Fitch-Holland felt the lengthy trial had made it clear where Cairns stood.
"I just hope that people remember that Chris gave up a number of years of his life fighting a man who was at that point the most powerful man in world cricket to have his reputation totally vindicated ... which it was in the High Court.
"The judgment for that case is available online. Rumour, innuendo and headlines are really easy, as is Twitter. People need to read what the judge said about the nonsense that people were prepared to say about Chris.
"It makes for some very interesting reading. The judge went through methodically all the evidence that was presented and his conclusion was that there is no evidence to believe that not only Chris wasn't involved in match-fixing, or any grounds to believe that he was.

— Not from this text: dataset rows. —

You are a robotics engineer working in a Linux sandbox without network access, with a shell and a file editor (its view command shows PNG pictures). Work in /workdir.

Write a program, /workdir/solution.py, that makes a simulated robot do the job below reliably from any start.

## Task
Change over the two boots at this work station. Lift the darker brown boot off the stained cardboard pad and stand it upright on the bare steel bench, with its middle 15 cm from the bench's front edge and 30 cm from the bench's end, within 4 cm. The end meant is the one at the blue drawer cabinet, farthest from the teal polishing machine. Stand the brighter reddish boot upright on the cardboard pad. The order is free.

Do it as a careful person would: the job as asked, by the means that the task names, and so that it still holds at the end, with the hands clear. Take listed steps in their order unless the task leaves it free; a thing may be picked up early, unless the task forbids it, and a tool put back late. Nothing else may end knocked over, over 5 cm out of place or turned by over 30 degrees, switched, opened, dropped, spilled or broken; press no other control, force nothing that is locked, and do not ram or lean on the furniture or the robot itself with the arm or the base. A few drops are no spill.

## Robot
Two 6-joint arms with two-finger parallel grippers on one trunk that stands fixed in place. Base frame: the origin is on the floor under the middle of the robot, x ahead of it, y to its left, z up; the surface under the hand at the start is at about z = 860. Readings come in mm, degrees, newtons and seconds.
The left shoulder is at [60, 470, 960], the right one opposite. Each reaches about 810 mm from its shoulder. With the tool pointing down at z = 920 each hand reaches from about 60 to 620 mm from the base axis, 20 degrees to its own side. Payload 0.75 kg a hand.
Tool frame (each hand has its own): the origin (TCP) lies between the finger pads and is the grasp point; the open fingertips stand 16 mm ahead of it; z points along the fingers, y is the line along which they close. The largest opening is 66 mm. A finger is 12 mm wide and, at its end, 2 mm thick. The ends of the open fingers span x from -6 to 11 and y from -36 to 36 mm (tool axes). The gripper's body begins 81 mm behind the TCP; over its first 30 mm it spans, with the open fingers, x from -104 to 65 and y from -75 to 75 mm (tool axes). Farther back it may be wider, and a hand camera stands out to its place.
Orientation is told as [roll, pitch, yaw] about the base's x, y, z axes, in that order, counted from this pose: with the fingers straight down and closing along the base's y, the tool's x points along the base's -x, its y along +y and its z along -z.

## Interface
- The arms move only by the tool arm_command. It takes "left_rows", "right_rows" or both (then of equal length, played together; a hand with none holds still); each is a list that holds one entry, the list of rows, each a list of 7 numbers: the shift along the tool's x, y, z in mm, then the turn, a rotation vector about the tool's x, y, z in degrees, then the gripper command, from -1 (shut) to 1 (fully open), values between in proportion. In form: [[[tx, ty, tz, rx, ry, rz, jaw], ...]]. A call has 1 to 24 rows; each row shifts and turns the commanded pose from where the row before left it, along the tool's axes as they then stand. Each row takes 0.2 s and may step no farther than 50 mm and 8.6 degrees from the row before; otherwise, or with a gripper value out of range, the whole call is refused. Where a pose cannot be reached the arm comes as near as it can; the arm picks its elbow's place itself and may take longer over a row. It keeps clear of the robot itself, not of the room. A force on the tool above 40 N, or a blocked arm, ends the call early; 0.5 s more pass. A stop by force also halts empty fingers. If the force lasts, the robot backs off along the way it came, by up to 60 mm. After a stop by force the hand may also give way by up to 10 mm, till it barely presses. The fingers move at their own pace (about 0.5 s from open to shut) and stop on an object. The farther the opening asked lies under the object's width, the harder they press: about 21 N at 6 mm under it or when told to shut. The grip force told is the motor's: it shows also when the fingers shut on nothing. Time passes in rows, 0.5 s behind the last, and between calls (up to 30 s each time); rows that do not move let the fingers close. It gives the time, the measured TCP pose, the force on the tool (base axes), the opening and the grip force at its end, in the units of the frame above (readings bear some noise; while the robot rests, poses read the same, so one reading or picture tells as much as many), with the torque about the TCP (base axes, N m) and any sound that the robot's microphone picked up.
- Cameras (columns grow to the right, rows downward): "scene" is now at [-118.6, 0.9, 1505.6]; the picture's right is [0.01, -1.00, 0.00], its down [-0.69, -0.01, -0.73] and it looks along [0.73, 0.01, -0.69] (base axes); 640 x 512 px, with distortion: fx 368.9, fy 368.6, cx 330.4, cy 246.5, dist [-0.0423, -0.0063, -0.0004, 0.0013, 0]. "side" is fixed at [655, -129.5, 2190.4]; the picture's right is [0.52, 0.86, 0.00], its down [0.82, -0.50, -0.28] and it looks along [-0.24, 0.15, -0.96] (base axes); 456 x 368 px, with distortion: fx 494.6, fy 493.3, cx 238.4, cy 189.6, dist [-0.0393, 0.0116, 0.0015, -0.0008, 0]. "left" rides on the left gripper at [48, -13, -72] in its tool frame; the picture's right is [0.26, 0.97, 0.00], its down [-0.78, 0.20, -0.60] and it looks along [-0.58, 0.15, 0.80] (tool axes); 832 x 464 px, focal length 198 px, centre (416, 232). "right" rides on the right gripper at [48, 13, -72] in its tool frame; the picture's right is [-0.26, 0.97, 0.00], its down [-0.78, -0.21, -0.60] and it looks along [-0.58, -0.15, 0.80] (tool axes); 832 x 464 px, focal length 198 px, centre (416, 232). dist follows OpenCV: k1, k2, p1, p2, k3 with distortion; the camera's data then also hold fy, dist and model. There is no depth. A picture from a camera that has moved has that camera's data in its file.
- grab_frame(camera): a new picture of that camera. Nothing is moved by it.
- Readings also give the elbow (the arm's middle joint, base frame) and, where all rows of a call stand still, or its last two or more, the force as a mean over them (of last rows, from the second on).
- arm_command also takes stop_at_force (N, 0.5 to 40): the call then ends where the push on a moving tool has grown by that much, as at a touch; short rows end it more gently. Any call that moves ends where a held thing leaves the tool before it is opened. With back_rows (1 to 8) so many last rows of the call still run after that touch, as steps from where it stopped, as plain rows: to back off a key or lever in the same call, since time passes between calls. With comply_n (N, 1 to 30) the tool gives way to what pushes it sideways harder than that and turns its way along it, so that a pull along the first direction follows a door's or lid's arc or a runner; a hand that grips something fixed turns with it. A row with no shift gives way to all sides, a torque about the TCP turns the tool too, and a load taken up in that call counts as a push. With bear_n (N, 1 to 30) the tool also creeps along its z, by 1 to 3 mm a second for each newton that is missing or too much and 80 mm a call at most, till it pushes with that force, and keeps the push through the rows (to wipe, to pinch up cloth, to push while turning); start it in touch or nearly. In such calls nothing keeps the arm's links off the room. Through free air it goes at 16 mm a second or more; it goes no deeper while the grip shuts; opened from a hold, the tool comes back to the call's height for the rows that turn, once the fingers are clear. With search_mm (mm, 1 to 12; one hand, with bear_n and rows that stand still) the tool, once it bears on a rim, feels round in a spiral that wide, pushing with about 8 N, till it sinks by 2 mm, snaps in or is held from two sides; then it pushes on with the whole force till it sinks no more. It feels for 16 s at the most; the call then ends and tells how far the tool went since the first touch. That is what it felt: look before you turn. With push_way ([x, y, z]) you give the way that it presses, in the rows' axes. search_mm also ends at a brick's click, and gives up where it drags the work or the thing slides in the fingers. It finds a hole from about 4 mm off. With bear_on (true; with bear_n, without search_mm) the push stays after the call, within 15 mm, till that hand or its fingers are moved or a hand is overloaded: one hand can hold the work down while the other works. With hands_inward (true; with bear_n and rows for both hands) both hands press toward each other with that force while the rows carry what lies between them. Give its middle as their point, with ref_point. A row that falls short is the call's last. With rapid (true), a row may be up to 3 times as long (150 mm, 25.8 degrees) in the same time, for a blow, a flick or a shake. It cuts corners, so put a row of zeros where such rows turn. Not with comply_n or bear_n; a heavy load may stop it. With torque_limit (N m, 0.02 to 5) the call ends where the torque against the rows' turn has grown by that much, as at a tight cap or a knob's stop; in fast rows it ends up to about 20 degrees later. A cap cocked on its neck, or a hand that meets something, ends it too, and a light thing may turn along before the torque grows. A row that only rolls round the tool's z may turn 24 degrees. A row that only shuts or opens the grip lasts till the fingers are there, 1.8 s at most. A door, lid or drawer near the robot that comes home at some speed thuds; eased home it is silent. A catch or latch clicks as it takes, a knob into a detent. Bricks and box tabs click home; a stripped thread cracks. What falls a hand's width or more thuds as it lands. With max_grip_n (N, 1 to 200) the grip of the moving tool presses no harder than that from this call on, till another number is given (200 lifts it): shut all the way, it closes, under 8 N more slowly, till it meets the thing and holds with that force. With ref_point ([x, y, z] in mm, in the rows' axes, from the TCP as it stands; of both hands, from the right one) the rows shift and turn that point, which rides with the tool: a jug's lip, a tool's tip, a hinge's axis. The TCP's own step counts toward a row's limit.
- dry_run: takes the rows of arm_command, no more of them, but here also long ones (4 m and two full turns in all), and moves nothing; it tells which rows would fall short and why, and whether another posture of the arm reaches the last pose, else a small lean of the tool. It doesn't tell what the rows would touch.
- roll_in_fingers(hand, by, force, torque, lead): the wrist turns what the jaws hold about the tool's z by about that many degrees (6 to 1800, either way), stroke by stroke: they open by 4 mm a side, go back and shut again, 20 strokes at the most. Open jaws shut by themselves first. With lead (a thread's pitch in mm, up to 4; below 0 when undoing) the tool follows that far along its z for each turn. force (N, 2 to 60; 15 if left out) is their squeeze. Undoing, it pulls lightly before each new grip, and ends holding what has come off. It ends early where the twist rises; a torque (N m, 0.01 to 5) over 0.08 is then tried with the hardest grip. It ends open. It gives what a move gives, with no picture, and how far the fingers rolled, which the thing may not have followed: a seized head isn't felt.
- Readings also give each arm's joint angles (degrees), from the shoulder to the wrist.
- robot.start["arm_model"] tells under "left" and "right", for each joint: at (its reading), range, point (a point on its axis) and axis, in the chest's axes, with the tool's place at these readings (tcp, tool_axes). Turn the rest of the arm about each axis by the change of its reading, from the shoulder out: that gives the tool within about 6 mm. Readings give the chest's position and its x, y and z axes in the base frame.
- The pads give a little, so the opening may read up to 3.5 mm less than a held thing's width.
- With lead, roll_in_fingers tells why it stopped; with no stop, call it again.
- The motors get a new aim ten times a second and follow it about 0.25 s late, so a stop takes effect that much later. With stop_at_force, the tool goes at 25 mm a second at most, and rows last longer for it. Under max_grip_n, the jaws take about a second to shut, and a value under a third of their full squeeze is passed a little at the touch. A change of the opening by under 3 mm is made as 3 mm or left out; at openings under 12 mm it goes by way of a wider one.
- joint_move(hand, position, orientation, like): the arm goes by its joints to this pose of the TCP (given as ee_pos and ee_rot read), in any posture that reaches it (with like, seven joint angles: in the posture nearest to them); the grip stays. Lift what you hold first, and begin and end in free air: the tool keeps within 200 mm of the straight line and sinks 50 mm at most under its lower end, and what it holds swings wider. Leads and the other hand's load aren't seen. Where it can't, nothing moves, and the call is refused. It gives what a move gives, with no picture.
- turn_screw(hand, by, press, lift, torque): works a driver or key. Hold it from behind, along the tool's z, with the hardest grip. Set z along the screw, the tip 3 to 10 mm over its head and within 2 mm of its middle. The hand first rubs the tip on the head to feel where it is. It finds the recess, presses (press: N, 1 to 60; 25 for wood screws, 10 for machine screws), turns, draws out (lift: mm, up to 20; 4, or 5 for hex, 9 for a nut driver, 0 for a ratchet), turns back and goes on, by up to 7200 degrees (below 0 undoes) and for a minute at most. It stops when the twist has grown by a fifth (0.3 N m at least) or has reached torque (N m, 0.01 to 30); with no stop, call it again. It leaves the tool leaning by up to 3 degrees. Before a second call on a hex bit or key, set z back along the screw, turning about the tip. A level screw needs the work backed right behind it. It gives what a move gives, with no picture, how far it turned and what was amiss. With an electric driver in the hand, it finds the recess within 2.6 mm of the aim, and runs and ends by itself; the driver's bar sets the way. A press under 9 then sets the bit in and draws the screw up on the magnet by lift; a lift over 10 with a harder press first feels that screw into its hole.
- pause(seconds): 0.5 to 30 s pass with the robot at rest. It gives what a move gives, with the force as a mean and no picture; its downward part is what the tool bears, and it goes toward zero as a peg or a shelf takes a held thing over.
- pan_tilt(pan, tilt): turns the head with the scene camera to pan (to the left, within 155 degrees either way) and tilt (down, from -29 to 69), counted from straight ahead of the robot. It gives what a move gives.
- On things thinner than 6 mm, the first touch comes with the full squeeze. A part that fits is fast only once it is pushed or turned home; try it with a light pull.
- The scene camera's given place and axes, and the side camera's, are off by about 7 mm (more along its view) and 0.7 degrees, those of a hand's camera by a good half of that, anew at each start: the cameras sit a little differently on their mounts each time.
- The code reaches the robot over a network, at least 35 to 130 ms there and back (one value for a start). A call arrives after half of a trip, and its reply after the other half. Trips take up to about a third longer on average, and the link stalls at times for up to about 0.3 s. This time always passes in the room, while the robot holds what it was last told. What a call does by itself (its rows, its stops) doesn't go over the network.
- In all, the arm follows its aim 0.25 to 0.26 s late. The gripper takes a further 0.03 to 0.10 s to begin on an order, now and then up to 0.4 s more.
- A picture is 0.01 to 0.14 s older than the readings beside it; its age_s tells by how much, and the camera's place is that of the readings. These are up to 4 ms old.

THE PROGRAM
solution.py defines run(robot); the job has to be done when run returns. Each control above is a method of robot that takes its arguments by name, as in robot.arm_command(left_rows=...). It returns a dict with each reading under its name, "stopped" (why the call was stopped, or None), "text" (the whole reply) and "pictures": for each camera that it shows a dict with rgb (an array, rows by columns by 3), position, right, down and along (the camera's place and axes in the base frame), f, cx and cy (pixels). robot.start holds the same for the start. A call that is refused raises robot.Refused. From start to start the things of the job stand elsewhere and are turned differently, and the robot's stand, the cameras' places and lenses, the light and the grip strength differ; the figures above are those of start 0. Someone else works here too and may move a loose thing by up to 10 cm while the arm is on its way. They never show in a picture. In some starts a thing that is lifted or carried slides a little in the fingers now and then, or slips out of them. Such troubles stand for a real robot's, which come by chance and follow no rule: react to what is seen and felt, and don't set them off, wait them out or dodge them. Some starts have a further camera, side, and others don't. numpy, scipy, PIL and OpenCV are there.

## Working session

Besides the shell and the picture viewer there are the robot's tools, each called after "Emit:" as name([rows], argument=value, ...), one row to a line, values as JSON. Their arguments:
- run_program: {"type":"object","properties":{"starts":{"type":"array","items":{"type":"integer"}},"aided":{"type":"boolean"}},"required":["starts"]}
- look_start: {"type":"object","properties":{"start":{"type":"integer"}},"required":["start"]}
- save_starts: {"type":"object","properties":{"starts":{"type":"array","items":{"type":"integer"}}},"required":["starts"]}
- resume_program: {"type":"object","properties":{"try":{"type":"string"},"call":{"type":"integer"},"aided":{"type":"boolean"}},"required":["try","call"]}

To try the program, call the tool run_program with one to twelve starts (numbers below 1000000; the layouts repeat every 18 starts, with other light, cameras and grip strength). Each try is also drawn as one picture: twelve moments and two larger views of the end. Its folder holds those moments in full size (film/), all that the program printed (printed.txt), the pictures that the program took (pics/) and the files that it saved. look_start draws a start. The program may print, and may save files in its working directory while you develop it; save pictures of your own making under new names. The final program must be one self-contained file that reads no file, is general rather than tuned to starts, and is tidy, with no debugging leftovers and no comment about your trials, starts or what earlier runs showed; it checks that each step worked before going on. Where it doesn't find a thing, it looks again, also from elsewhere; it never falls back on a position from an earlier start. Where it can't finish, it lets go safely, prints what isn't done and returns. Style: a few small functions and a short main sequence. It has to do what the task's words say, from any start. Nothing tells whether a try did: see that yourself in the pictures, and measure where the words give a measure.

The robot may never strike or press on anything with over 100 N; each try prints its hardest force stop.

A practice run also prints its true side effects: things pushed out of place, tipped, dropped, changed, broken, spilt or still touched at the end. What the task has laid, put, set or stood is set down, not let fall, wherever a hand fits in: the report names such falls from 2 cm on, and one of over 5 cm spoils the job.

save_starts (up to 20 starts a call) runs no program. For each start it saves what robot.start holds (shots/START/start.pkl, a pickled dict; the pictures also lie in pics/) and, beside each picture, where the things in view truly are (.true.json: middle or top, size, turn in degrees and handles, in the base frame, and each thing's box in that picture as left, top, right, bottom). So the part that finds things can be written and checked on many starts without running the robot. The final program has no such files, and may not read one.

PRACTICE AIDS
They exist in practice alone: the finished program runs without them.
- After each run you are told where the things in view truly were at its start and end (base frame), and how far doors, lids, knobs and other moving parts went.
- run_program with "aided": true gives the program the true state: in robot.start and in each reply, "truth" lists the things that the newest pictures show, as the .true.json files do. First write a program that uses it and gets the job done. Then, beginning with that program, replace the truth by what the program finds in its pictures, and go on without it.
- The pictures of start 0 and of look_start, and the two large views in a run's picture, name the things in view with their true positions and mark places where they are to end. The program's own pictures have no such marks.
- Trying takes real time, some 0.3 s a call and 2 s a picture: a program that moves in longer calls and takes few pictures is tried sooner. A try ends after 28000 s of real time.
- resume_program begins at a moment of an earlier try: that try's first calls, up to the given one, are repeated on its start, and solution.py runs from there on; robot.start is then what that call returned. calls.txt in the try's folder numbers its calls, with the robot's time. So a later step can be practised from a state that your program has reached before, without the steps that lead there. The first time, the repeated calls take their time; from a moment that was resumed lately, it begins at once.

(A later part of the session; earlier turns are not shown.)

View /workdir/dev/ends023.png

"People were concerned about Chris and I hope they admired him for having the guts to say, you know what, 'I'm not putting up with this, I'm going to clear my name'. Fair play to the guy, time to move on.
"I would hope most people in New Zealand would be thinking, come on, what now, what more does the guy have to do? He's just gone [up against] a multi-millionaire with limited resources, all those people in India who were prepared to tell lies about them ... he was called a liar again and again and again. The one thing that was clearly established in those proceedings is that Chris Cairns is not a cheat. So why now?"
Fitch-Holland said ICC chief executive Dave Richardson had written to him after the case saying that Cairns was not under investigation by the ICC and "we hope that he can gain closure and get on with his life".
"That was the last contact that we have had with the ICC. So I find this just a little shocking to be honest," Fitch-Holland said.
The legal firm is looking into the ramifications of cairns having his name spread around the global media linked to the investigation.
"We're all assuming that just because this has been said [in the media], it's true," Fitch-Holland said.
"It's a really, really odd situation ... let's suppose it turns out Chris is not one of the three, then where are we going to be? This is really quite frightening in its own way."